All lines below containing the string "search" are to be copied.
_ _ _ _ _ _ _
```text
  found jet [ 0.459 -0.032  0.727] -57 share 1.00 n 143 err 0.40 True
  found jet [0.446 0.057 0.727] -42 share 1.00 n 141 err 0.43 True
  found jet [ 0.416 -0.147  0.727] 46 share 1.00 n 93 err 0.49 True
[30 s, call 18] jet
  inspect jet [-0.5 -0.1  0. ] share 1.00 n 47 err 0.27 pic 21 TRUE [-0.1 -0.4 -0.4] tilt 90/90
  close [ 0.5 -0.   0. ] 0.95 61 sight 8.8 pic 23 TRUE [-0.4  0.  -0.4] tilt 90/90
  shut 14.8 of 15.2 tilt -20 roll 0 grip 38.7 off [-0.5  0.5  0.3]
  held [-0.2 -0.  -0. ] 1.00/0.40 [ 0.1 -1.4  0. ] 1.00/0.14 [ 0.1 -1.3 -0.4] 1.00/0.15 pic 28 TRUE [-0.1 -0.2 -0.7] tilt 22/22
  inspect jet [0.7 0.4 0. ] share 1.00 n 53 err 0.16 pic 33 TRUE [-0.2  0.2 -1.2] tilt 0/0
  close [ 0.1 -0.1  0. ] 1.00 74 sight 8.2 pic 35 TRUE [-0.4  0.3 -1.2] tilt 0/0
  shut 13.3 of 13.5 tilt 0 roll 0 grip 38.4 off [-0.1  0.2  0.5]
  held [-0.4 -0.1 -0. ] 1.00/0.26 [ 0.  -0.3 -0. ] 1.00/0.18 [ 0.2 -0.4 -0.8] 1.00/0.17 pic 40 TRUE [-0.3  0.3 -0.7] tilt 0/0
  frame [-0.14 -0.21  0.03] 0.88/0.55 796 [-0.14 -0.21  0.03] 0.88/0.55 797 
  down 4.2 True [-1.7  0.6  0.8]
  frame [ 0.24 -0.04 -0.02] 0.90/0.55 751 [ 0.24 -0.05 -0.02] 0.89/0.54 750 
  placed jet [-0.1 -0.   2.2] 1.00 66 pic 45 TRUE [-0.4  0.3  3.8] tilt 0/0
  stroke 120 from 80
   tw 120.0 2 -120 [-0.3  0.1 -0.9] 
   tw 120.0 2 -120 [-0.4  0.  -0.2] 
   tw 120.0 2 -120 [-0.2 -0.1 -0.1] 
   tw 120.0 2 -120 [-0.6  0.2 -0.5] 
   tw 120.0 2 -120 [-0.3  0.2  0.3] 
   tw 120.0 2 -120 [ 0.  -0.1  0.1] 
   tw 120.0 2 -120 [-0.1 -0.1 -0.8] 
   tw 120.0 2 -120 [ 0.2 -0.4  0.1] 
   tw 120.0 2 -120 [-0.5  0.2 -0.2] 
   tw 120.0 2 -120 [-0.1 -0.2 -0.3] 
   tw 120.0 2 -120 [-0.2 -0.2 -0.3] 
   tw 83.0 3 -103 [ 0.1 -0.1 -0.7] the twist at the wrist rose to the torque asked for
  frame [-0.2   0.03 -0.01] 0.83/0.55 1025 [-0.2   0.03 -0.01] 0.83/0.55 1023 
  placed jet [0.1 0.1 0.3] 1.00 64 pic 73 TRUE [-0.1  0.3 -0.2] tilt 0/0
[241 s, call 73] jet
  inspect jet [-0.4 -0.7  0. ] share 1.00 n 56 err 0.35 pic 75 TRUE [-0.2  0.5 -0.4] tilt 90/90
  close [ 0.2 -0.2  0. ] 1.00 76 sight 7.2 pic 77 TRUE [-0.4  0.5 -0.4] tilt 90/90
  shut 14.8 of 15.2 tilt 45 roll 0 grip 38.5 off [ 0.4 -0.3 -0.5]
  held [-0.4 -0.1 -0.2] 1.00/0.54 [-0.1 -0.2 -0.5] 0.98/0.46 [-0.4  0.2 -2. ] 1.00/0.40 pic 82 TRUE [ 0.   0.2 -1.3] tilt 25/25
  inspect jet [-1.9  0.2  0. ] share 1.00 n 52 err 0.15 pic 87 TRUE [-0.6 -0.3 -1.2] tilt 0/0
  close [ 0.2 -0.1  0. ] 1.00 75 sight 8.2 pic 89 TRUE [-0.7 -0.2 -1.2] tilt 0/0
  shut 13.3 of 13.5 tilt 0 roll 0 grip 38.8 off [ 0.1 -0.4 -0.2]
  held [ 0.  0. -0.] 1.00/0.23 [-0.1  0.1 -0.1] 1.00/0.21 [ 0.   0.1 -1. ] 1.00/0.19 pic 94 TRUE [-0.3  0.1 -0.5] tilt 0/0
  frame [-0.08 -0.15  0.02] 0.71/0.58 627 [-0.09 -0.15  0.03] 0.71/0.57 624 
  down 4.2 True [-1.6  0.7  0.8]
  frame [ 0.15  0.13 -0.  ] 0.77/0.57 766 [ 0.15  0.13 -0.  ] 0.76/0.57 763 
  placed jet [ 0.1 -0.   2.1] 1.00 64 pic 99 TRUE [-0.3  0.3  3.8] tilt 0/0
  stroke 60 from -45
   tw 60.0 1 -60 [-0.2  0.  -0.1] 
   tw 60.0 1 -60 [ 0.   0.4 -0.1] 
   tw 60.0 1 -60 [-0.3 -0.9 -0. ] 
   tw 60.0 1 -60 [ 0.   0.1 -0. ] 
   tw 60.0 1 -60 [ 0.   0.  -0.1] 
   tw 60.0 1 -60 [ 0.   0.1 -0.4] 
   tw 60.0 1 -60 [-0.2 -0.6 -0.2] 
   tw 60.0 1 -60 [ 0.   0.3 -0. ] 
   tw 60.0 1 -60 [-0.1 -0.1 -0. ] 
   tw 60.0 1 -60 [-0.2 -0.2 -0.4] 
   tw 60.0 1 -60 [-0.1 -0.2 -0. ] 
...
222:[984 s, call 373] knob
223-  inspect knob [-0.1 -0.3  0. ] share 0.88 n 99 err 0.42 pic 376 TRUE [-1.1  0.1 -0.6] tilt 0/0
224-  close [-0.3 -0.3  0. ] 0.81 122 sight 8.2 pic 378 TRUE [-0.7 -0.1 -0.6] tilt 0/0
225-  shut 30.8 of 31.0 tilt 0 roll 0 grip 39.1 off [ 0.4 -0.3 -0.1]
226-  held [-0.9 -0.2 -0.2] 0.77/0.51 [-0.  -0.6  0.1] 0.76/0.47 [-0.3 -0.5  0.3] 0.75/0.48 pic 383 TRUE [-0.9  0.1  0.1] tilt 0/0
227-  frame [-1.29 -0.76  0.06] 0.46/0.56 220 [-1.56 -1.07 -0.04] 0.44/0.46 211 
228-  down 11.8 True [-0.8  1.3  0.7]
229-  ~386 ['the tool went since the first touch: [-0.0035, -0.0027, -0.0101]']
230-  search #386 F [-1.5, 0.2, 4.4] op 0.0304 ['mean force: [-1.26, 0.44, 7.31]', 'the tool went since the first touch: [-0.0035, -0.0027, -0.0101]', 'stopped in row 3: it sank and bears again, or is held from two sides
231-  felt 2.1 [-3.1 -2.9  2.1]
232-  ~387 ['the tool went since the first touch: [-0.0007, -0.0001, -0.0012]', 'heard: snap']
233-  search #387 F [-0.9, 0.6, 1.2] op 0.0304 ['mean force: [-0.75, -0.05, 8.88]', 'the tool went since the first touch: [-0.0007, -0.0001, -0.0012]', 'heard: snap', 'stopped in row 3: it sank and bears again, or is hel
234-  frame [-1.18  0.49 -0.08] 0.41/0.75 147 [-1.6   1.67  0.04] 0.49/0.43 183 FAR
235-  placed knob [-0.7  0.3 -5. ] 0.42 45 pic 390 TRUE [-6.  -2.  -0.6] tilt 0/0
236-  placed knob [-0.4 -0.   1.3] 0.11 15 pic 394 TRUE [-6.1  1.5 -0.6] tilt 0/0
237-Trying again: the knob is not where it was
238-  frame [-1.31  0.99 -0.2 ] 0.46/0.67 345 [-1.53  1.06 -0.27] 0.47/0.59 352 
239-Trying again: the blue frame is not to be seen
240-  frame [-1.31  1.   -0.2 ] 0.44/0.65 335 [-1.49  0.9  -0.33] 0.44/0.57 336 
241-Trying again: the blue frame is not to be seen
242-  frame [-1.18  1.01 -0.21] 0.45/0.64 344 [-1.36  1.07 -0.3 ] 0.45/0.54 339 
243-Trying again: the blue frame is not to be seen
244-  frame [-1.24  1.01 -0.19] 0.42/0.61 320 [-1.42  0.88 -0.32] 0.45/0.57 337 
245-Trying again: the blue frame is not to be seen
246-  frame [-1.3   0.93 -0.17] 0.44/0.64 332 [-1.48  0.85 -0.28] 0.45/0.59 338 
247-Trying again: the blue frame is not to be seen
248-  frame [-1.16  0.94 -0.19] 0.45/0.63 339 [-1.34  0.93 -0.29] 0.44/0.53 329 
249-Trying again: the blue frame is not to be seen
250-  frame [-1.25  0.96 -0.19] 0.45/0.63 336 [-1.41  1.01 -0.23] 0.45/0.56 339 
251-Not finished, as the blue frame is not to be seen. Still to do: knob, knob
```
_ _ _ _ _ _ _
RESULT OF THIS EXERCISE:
230-  search #386 F [-1.5, 0.2, 4.4] op 0.0304 ['mean force: [-1.26, 0.44, 7.31]', 'the tool went since the first touch: [-0.0035, -0.0027, -0.0101]', 'stopped in row 3: it sank and bears again, or is held from two sides
233-  search #387 F [-0.9, 0.6, 1.2] op 0.0304 ['mean force: [-0.75, -0.05, 8.88]', 'the tool went since the first touch: [-0.0007, -0.0001, -0.0012]', 'heard: snap', 'stopped in row 3: it sank and bears again, or is hel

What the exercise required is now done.